FIG. 4, which is a cross-sectional view along AA of FIG. 1, shows that the bottom of the grooves, in the middle of panels 21, 37, is far enough away from planes P1, P2—indicated by broken lines—of the panels, so that if the forces tend to push the bottom of the grooves outward, when they are absorbing the forces, it is quite unlikely that the deformation would become such that the bottoms reach the limits of the planes P1, P2.
FIG. 5, which is a cross-sectional view along BB of FIG. 2, shows that to the right of the rounded corners, the width of the grooves is less. However, at this location the stresses are usually less than in the middle, so that the risks of cross-section increase here are nearly non-existent.
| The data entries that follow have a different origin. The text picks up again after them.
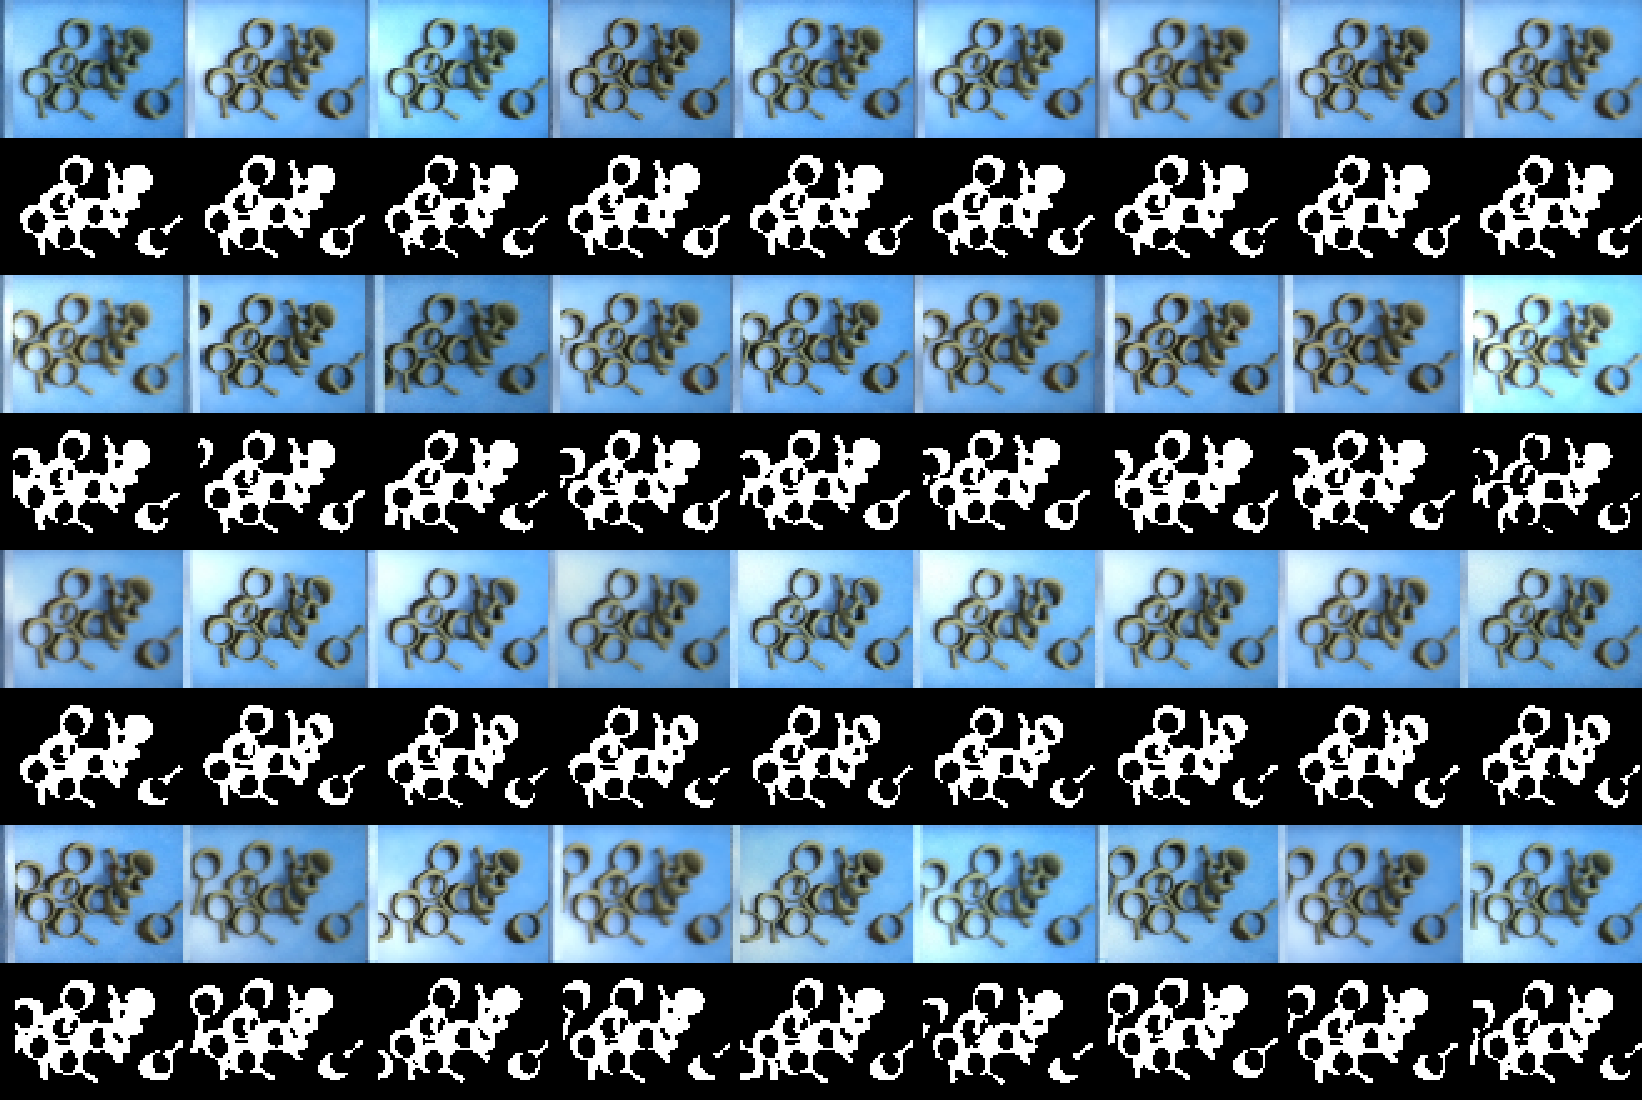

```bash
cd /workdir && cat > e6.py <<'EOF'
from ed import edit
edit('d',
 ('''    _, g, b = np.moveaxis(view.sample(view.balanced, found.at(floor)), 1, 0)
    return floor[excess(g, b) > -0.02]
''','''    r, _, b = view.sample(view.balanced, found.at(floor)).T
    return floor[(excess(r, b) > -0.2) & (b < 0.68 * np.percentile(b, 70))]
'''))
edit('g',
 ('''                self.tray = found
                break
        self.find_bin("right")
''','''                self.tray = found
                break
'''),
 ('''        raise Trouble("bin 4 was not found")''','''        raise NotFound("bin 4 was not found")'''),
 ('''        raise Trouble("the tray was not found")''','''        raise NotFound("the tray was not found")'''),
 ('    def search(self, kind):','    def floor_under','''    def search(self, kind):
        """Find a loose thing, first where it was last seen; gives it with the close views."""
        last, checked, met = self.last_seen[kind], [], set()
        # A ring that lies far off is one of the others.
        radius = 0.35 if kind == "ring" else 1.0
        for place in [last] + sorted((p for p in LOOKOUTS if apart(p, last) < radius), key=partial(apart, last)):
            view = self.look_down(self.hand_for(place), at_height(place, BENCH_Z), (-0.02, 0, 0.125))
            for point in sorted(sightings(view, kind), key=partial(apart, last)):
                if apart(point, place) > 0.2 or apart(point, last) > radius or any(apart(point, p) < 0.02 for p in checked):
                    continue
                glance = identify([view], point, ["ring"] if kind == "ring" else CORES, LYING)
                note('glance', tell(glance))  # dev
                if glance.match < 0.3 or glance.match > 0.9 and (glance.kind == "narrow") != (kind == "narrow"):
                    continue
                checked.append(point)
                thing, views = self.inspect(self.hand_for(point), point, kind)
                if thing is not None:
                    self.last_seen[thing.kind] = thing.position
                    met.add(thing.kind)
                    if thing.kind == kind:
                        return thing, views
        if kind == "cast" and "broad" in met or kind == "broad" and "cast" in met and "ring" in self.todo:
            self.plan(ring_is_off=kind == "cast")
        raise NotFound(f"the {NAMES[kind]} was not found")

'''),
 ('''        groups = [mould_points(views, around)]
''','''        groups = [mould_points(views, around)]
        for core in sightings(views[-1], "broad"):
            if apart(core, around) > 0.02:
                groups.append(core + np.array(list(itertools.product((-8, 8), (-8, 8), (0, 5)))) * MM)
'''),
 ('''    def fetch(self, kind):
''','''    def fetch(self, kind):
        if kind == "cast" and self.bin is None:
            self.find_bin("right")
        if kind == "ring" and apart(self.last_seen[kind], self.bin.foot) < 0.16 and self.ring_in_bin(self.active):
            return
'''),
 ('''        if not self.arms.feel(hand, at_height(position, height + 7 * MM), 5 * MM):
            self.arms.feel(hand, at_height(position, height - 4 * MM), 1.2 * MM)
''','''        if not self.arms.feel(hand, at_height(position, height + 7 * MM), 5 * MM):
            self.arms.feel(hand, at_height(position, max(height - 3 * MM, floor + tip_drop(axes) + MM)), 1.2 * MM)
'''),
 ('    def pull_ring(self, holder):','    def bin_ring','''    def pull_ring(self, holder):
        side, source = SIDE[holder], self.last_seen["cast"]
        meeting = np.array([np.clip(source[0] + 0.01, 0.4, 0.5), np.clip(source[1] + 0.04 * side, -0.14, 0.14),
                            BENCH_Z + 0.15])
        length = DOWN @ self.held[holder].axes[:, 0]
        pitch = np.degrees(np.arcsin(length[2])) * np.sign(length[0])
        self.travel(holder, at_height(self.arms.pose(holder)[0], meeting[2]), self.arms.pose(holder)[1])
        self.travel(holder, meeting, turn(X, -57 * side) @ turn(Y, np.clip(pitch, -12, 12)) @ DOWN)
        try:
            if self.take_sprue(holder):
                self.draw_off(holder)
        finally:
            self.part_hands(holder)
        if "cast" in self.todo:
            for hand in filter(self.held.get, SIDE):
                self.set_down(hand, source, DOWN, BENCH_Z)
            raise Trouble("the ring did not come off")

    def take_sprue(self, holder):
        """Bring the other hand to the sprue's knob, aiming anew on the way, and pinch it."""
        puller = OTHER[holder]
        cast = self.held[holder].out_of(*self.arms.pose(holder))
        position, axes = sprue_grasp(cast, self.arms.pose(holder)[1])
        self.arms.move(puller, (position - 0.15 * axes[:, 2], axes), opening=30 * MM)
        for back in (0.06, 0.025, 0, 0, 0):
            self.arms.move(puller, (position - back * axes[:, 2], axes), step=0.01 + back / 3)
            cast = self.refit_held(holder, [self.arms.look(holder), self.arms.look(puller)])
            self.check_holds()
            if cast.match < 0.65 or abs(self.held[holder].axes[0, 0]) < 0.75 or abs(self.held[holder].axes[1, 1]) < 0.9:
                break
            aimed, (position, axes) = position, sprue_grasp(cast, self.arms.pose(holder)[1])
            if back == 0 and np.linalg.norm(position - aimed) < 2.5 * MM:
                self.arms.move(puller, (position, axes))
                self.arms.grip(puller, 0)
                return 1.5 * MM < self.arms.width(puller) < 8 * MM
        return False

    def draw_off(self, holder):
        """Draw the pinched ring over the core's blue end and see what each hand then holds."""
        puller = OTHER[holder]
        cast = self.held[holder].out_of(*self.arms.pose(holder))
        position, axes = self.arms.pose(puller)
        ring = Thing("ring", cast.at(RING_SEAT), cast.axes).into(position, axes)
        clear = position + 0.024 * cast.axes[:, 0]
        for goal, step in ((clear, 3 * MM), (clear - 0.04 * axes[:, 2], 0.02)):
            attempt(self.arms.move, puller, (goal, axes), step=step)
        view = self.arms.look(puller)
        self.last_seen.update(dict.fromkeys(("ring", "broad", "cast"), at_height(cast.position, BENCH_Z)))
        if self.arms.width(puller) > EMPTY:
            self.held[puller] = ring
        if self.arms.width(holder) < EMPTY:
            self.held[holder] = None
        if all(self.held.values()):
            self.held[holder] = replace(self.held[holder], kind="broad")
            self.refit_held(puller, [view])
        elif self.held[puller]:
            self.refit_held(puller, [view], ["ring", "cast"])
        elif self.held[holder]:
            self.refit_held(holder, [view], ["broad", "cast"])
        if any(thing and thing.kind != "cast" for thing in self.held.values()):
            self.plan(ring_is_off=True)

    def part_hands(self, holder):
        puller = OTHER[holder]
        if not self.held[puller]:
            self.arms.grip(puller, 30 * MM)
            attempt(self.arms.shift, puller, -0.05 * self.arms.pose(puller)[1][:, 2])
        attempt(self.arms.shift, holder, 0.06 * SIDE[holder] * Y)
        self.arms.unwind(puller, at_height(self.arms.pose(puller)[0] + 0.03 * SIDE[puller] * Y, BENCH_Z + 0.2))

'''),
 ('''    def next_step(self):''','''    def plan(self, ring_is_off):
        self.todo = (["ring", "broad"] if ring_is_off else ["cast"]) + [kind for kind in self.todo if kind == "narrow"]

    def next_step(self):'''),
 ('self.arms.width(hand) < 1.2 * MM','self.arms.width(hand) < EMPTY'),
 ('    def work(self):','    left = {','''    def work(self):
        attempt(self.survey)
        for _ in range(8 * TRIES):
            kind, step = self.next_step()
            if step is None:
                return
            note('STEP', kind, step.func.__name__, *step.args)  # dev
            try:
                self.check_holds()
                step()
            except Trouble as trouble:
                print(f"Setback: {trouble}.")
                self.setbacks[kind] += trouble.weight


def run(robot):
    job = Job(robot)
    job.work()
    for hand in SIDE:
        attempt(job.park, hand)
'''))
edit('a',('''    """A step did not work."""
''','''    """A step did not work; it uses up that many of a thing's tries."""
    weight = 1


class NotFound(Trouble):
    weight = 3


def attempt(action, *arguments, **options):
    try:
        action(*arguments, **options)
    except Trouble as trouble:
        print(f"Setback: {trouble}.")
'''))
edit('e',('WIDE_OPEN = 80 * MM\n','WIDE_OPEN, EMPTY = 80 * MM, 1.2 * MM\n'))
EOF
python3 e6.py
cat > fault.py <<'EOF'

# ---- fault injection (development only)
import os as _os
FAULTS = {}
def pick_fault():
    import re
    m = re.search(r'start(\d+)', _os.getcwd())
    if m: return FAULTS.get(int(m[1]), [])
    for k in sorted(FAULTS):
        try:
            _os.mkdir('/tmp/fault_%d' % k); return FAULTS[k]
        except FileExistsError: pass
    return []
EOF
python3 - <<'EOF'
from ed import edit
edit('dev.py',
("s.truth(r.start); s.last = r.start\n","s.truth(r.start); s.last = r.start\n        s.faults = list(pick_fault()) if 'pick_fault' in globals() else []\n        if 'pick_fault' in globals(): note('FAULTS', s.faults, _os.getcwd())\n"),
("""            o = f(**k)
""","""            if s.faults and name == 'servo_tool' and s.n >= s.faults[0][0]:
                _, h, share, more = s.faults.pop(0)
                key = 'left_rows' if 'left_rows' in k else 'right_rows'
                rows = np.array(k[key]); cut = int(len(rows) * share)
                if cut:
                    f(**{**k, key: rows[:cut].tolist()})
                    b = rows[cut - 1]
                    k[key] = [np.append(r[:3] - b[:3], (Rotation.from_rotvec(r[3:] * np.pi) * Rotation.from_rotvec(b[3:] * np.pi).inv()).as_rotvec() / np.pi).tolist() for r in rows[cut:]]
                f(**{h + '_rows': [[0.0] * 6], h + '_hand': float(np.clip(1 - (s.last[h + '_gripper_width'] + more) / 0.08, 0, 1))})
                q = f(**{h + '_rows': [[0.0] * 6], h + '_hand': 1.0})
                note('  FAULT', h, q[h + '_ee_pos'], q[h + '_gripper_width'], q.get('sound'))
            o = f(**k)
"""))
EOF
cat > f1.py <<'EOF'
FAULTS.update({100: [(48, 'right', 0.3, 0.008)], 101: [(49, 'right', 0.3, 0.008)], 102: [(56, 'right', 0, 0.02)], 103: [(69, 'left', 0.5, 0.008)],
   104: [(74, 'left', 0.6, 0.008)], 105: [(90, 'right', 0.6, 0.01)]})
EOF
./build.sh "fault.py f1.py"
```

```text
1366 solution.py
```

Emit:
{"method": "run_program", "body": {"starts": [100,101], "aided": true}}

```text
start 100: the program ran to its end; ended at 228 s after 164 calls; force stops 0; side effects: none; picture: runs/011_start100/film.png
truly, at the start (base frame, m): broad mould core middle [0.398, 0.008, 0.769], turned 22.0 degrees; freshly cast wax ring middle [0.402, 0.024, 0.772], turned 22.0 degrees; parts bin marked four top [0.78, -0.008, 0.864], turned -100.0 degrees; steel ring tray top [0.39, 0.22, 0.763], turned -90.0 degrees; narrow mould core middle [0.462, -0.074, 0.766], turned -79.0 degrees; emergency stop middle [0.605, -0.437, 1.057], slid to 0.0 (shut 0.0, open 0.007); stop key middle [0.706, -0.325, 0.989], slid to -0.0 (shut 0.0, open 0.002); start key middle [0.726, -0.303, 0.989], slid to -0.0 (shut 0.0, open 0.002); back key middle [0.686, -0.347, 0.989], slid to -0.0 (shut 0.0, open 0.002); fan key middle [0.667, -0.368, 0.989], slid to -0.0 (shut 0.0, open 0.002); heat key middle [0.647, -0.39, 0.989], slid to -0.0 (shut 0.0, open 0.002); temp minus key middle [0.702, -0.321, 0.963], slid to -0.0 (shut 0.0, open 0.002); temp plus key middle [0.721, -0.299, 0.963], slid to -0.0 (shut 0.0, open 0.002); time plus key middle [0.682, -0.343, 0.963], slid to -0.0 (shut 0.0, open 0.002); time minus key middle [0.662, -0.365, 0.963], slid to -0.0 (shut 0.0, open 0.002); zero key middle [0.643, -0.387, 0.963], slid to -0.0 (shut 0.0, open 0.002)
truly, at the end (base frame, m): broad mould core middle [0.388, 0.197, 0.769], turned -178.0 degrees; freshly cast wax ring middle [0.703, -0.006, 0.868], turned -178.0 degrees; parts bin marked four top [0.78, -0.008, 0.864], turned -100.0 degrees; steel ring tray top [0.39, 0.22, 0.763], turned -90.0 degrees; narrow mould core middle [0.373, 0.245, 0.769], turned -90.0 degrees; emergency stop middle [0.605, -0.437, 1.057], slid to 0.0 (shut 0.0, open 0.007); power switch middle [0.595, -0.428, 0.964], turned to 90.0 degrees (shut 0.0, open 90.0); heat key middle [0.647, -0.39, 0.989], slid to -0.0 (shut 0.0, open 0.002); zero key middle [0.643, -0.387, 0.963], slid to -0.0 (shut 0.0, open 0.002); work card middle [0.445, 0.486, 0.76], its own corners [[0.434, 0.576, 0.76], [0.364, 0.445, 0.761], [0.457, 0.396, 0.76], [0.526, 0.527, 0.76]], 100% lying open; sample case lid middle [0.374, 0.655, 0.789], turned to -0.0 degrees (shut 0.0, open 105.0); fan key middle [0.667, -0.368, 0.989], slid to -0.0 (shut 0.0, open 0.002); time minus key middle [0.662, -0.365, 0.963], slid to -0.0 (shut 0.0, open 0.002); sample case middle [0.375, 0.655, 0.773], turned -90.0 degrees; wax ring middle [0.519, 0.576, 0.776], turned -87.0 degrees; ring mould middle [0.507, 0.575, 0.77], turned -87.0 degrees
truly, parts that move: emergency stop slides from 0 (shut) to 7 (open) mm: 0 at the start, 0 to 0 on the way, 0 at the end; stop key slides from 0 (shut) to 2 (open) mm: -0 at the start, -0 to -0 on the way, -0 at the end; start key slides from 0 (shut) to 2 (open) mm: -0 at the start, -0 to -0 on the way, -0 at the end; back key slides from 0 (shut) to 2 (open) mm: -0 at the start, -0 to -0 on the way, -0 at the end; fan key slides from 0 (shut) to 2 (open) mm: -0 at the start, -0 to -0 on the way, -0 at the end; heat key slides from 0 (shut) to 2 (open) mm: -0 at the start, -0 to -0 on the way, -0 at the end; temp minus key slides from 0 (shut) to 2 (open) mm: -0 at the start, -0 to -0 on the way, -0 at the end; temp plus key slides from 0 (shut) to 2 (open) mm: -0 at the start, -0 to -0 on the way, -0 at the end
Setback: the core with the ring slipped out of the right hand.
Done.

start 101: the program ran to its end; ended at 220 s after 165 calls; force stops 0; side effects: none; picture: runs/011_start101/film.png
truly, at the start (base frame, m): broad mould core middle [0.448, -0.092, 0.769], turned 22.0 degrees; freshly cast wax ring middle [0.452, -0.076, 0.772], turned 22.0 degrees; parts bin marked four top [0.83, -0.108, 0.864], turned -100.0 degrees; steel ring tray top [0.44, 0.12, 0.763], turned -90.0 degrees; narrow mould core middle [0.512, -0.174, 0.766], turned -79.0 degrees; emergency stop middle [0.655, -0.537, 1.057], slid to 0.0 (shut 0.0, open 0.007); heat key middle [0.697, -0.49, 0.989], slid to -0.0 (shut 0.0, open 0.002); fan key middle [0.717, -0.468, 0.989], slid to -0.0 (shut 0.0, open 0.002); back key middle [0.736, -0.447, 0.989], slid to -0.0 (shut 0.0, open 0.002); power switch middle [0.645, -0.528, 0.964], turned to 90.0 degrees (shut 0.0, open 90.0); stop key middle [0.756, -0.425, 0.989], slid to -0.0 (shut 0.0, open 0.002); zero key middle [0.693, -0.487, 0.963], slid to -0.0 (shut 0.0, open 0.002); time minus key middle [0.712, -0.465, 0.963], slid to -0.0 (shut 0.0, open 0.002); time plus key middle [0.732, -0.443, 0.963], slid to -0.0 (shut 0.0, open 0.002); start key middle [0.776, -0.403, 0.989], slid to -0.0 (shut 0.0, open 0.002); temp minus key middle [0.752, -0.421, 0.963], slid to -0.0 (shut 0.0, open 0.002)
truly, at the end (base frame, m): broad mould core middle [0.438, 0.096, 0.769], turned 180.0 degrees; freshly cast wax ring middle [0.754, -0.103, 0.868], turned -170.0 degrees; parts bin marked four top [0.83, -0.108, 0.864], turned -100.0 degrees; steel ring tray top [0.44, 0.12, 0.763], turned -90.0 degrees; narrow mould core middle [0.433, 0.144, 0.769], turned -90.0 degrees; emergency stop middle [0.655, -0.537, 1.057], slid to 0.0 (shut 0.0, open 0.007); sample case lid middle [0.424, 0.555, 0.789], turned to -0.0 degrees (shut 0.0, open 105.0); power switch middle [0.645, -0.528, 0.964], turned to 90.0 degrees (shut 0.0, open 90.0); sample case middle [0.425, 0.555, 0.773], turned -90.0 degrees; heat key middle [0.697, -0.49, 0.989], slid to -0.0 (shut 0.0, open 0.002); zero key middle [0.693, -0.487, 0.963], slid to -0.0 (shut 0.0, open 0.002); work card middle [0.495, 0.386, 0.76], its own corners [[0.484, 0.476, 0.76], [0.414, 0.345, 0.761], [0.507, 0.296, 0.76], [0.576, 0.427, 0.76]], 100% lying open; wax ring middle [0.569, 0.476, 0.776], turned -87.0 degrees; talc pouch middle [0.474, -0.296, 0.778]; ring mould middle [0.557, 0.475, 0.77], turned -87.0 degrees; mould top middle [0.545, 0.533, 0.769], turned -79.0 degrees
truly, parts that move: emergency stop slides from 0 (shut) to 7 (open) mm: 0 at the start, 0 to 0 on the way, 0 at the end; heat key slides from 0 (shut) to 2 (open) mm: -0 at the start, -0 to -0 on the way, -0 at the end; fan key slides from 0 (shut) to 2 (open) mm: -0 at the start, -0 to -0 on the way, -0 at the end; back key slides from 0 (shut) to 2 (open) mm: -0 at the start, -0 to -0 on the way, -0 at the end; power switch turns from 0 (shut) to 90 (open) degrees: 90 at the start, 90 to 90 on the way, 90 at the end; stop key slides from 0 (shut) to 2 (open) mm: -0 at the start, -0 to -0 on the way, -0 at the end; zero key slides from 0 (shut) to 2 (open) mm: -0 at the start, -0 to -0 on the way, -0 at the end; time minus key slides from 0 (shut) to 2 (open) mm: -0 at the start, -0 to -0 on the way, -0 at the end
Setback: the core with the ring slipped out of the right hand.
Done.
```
FIG. 6, which is a cross-sectional view along CC of FIG. 1, that is, a central cross section of the bottom of a groove 29, illustrates one preferred form of embodiment of the profile of the bottom of the grooves that makes it possible to give them greater rigidity and to limit the deformations they undergo when absorbing forces. According to this form of embodiment, the projection of the bottom of the grooves, on their plane of orientation appreciably perpendicular to the longitudinal axis X, has, at least along the crossover of the parts in the form of appreciably flat panels, a curved profile, with a concavity turned toward the outside of the wall.
 Finally, FIG. 7 shows, in cross section DD of FIG. 1, a center cross section of a portion 33 of wall having the above-mentioned general quadrilateral shape, with rounded corners and flat parts.
 The bottle according to the invention can be obtained by the methods called injection blow molding, that is, methods in which a perform of plastic material, previously obtained by injection, is temperature conditioned, then blow-molded, or alternatively stretched then blow-molded, in a finish mold.
 It can then be obtained by extrusion blow-molding of a tubular parison.
 Obviously, the invention is not limited to the forms of embodiment described and specifically claimed; it encompasses all equivalents available to a person skilled in the art.